そして、その胸に。ほんの僅か何かが灯った。

 

---

 

 戦は終わった。

 

 空を舞っていた白い蛾が、ゆっくりと地へ降りてくる。その背からミカが降り立ち、シュンカの隣へと歩み寄った。

 

 二人は並んで、幹部たちの元へと戻っていく。

 

 「——ボス!」

 

 最初に駆け寄ってきたのは赫飛だった。仮面の奥の声が弾んでいる。

「やったね! いや、やるまでもなかった、か。さすがだよ」

 

 「お見事です、シュンカ様」

チェインが深く頭を垂れた。武人の顔に、確かな誇りが滲む。

 

「あの怪物を、あそこまで容易く。——あなたの剣であることを、心より誇りに思います」

 

 イズナは、けだるげに煙を吐きながら、口の端を上げた。

「……ま、危なげなかったな。めんどくさい戦になるかと思ったが。——お疲れさん、ボス」

 

 エディが静かに歩み寄る。207センチの巨躯が、微かに笑っていた。

「見事な幕引きだった。——連合は瓦解。脳無も一掃。完勝だな」

 

 蔦漆が頷く。「作戦は完璧に遂行された。

——ボス、ミカ様。ご無事で何よりです」

 

 セイレーンがミカに駆け寄り、その無事を確かめた。アル・カイドは、少し離れた場所で、静かな法悦の吐息を漏らしていた。

 

 幹部たちの、それぞれの祝福。

シュンカはその真ん中で、いつものように、少し所在なさげに立っていた。彼にとって、これはただ、やるべきことを終えた、それだけのこと。

 

 

 その時。

 

 一人の男が、静かに進み出た。

 

 リ・デストロ。

 

 彼はシュンカの前まで来ると——ゆっくりと、その巨体を折り、片膝を地に着いた。

 

 「……リ・デストロ?」周囲がざわめく。

 

 彼は顔を上げ、まっすぐシュンカを見つめた。

その目に、これまでの恐怖や打算の色はなかった。

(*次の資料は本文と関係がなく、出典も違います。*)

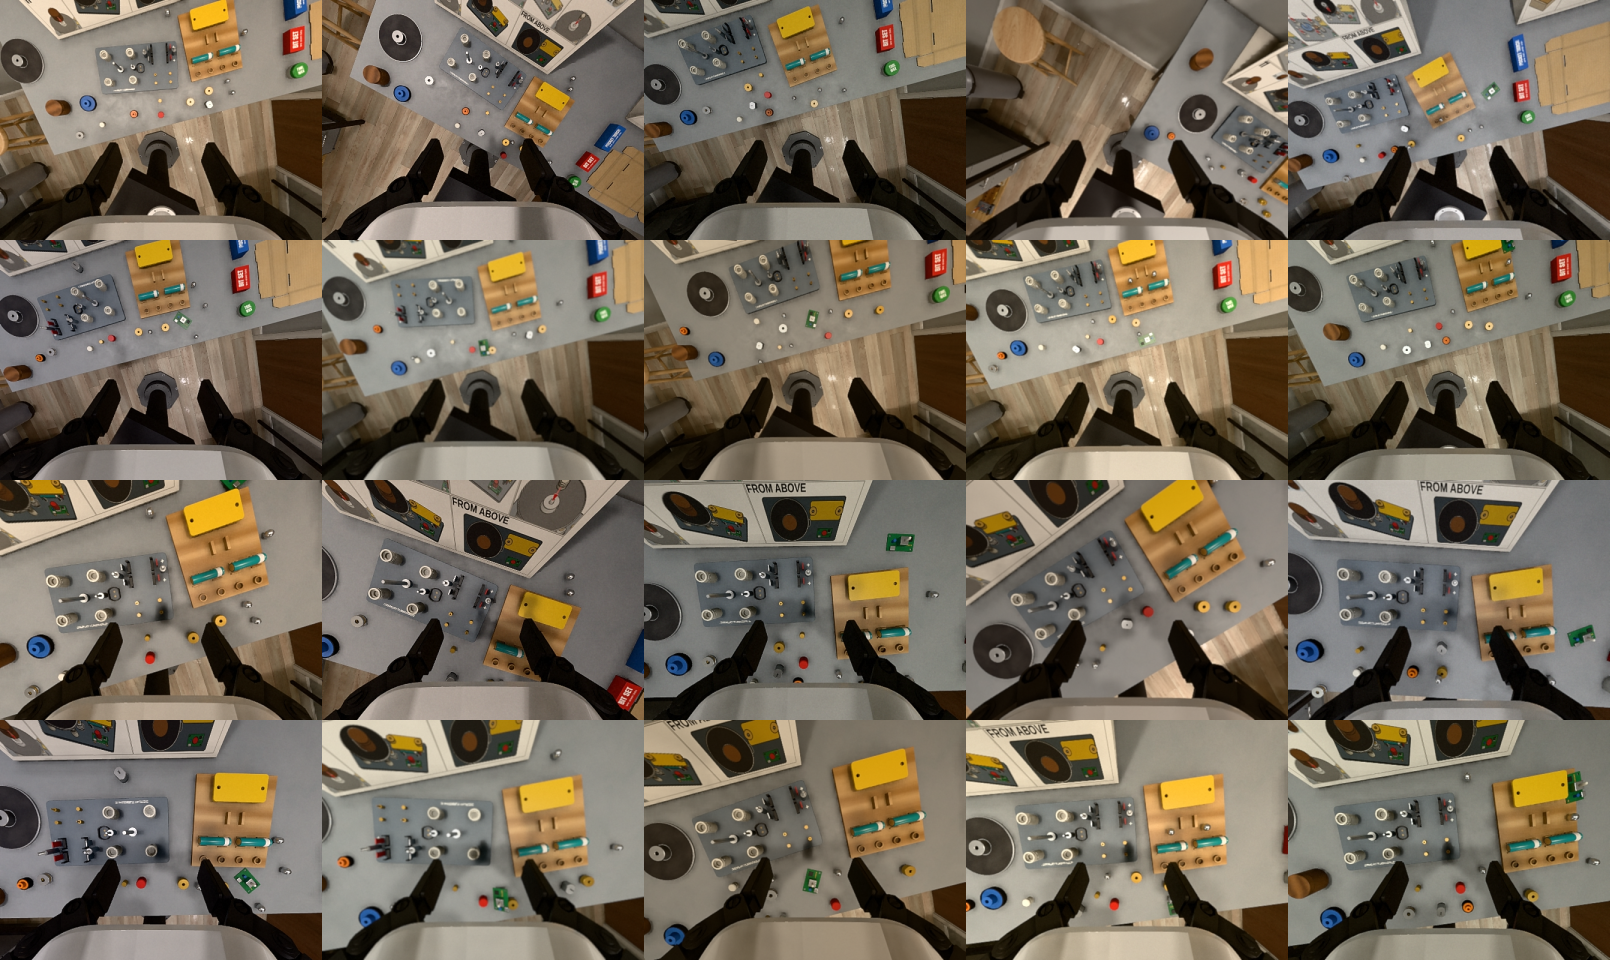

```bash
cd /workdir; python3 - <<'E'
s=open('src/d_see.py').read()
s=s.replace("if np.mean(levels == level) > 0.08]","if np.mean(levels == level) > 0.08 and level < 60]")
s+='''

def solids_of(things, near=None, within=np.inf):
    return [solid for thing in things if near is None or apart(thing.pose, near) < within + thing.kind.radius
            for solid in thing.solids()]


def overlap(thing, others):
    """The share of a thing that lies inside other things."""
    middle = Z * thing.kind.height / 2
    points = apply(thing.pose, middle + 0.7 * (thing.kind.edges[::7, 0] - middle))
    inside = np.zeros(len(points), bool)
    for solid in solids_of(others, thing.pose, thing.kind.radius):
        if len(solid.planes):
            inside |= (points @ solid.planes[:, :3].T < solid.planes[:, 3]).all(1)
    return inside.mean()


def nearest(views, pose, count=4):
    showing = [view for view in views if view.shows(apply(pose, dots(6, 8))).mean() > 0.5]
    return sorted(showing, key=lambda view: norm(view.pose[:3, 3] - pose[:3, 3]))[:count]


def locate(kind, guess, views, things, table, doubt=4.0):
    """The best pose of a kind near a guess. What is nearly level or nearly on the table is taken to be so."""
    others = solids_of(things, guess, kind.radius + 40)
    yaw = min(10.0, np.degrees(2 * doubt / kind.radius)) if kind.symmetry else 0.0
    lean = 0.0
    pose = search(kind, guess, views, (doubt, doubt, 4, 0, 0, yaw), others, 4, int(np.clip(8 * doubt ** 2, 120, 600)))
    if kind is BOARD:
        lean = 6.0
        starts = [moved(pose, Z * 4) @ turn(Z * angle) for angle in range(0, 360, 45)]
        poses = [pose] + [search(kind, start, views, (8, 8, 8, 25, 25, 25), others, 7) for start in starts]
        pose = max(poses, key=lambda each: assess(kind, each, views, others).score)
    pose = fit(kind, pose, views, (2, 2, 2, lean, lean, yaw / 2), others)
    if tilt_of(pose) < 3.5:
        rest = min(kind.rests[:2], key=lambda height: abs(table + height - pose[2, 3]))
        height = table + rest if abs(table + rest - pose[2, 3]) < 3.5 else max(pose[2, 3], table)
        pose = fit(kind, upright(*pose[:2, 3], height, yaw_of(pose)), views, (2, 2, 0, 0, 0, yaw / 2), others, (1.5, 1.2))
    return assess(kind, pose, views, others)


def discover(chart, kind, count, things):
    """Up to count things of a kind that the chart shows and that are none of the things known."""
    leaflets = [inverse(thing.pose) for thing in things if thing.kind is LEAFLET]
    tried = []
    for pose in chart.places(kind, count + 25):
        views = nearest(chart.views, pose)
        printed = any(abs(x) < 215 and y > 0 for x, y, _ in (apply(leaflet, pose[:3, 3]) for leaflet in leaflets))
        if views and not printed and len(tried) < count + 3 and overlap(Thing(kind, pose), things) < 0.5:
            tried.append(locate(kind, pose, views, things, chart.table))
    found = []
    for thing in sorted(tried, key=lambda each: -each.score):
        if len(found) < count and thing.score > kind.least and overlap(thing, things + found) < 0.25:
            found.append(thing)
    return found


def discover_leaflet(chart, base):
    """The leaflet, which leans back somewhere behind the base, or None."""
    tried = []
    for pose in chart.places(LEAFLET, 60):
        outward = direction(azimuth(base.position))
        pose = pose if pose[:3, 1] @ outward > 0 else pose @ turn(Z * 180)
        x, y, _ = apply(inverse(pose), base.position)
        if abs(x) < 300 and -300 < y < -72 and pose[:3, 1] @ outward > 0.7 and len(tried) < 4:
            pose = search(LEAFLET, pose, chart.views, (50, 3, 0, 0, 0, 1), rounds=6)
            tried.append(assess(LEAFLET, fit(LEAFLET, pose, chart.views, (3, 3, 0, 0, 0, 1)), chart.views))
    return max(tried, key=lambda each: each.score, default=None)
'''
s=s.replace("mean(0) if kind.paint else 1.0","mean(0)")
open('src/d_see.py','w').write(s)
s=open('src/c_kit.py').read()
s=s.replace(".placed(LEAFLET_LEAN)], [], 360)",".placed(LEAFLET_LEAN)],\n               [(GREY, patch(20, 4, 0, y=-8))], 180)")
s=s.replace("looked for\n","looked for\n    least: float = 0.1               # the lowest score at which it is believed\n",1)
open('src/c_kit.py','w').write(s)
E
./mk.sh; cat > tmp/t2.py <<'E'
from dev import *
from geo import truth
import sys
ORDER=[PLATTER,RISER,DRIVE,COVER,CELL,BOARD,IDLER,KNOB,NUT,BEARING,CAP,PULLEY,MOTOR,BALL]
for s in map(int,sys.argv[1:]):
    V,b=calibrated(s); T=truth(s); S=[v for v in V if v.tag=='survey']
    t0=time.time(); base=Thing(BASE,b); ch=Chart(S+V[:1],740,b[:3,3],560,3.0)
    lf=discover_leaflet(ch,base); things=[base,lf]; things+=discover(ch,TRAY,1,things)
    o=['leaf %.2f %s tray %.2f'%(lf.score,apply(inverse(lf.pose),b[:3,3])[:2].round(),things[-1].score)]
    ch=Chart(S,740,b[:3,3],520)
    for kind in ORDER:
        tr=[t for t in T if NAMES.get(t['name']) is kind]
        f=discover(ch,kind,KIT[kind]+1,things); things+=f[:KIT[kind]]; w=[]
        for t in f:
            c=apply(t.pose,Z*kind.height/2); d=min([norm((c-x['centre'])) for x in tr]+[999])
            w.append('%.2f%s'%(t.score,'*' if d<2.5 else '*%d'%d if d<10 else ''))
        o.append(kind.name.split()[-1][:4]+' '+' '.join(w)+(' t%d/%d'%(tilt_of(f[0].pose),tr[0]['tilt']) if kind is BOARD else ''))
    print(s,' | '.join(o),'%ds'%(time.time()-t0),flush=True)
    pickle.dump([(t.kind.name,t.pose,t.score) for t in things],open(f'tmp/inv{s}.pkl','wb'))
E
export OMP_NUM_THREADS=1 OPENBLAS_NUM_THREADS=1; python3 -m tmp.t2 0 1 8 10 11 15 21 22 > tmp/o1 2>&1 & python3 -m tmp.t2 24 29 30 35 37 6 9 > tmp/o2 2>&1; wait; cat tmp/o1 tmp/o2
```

あるのは——ただ、澄んだ敬慕だった。

 

 「シュンカ殿。——いや、我が王よ」彼の声は震えていた。

 

「私は生涯をかけて、『解放』を叫んできた。あらゆる鎖から、個性を、人を解き放つ。それが私の大義だった」

 

 彼は続けた。

 

 「だが、あなたを見て悟った。——何にも縛られず、何も望まず、ただ在るだけで、すべてを得る。それこそが、真の解放だ。私が生涯かけて追い求めたものは。——あなたの中に既にあった」

 

 リ・デストロの声が、荒野に響く。

 

 「あなたこそが、真の解放だ。——だから私は。

いや、我々は。心からあなたを王と仰ぎたい。

恐怖でも、打算でもない。——共に戦い、あなたを見て。心の底からそう思ったのです」

 

 その言葉に嘘はなかった。

 

 

 リ・デストロが跪いた、その瞬間。

 

 まるで、それが合図であったかのように。

 

 異能解放軍の幹部たちが、次々と膝を折った。

 

 さらに——その後ろ。

 

 異能解放軍の、十一万の軍勢が。波が引くように、一斉に、地に膝を着いていった。

 

 荒野を埋め尽くす、無数の膝。かつて、それぞれの誇りを掲げ、それぞれの大義に生きた者たちが。今、たった一人の、白い少年の前に、頭を垂れている。

 

 誰にも強制されていない。命じられてもいない。ただ——自ら、望んで。

 

 求めぬ王のもとに、世界が跪いた。

 

 その光景の中心で。

 

 シュンカは、戸惑っていた。

 

 「……なんで」。彼は、小さく呟いた。

「僕、別に。王になんてなりたくない。ただ

ミカを守っただけなのに」

 

 王になろうとした男は、何も掴めず塵に還った。王になどなりたくもない少年の前に

十一万が跪いている。

 

 この、あまりにも皮肉な光景。求める者は掴めず、求めぬ者に、すべてが集まる。

 

——その理が、今、荒野に極まっていた。

 

 

 シュンカは、跪く十一万を、困惑したまま見渡した。

 

 こんなもの要らない。玉座も、忠誠も、跪く軍勢も。僕が欲しいのは、ただ隣にいる、この子だけ。——そのはずだった。

 

 なのに。

 

 その時、彼の胸の奥で。

 

 ほんの僅かに。何かが灯った。

 

 温かい何か。それが何なのか、シュンカには分からなかった。ミカへの想いとは違う。もっと、

小さく、淡い。けれど確かにそこにある、温もり。

 

 跪くリ・デストロ。誇らしげなチェイン。けだるげなイズナ。法悦のアル・カイド。

 

——共に、あの日々を過ごしてきた、この者たちに向けて。胸の、ほんの片隅がほんの少しだけ温かい。

 

 それが、何なのか。

 

 シュンカはまだ気づかない。気づく術も、持たなかった。ただ、微かな正体の知れぬ温もりを、

胸の奥に感じただけ。

 

 彼はそれをすぐに忘れた。視線を隣のミカへと

戻す。彼の世界は、やはりただ一人を中心に回っていた。

 

 だが——その、ほんの僅かな灯は。消えずに、彼の奥深くで、静かに、息づき始めていた。

 

 いつか、それが何を意味するのか。——それを知る日は、まだ、ずっと先のことだった。

 

 荒野に、勝鬨が上がる。

 

 求めぬ王の、戴冠だった。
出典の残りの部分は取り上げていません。